Now, according to the new government policy Chernomyrdin announced, subsidies will go only to individual projects deemed worthy of help. The new industrial policy panel on which Khutoretsky serves was created this fall in part to help decide where money should go.
The Russian government “needs to define whom we support and whom we don’t and what niches we want to fill on the world market,” Fyodorov said.
Under the new policy, directors such as Dronov should find it even harder to get cheap government credits and loans. They also could face being fired by the government if they are shown to be managing the factory badly, price-gouging or giving bonuses instead of investing.
Khutoretsky, told about Dronov’s plans for mini-tractors, sounded unexcited. Plenty of other factories are planning to, or are already beginning to, produce mini-tractors, he said, and Dronov should find foreign partners if he needs investment.
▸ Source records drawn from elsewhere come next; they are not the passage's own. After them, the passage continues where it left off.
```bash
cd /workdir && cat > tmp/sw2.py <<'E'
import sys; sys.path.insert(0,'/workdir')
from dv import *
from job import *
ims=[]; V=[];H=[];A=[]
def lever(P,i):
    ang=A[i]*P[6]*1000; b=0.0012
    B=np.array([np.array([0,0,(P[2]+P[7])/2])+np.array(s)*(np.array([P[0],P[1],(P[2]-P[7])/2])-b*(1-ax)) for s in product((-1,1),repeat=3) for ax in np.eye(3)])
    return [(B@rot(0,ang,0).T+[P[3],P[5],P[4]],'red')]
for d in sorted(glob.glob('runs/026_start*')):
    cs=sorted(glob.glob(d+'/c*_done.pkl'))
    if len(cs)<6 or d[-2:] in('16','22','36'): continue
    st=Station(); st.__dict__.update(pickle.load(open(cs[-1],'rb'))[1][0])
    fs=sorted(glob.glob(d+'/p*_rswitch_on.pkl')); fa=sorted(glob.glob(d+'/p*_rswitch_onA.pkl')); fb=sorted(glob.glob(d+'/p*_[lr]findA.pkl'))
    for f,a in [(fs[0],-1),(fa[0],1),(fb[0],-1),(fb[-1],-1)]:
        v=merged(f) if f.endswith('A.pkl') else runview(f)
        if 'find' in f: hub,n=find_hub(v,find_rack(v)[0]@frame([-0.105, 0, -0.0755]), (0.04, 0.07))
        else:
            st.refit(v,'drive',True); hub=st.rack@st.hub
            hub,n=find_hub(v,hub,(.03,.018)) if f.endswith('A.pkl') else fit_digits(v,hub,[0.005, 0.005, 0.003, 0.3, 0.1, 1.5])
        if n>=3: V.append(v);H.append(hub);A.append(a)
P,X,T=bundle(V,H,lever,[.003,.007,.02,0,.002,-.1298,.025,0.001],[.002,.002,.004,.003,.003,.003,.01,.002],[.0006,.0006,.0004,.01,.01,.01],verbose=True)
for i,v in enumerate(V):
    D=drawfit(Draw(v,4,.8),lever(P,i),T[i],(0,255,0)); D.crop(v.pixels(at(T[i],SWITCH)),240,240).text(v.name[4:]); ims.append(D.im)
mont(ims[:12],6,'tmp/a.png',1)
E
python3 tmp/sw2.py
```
Directors prefer government loans, he said, because they are not only cheaper but are frequently forgiven altogether. But the old dependence on the state, conditioned into producers for decades, must be broken.
Dronov is willing to get along without the credits. He has still not laid off any employees, although the plant closed for more than a week during the New Year’s and Christmas holidays. The workers earn better than average wages--about $15 a month--and busy themselves producing parts for tractors they hope will be ordered, or turning out other consumer goods the factory has taken on.
And the Tula combine factory seems far too big for the government to allow it to close down altogether.
“But if they gave us credits,” Dronov said, “we’d do everything twice as fast.”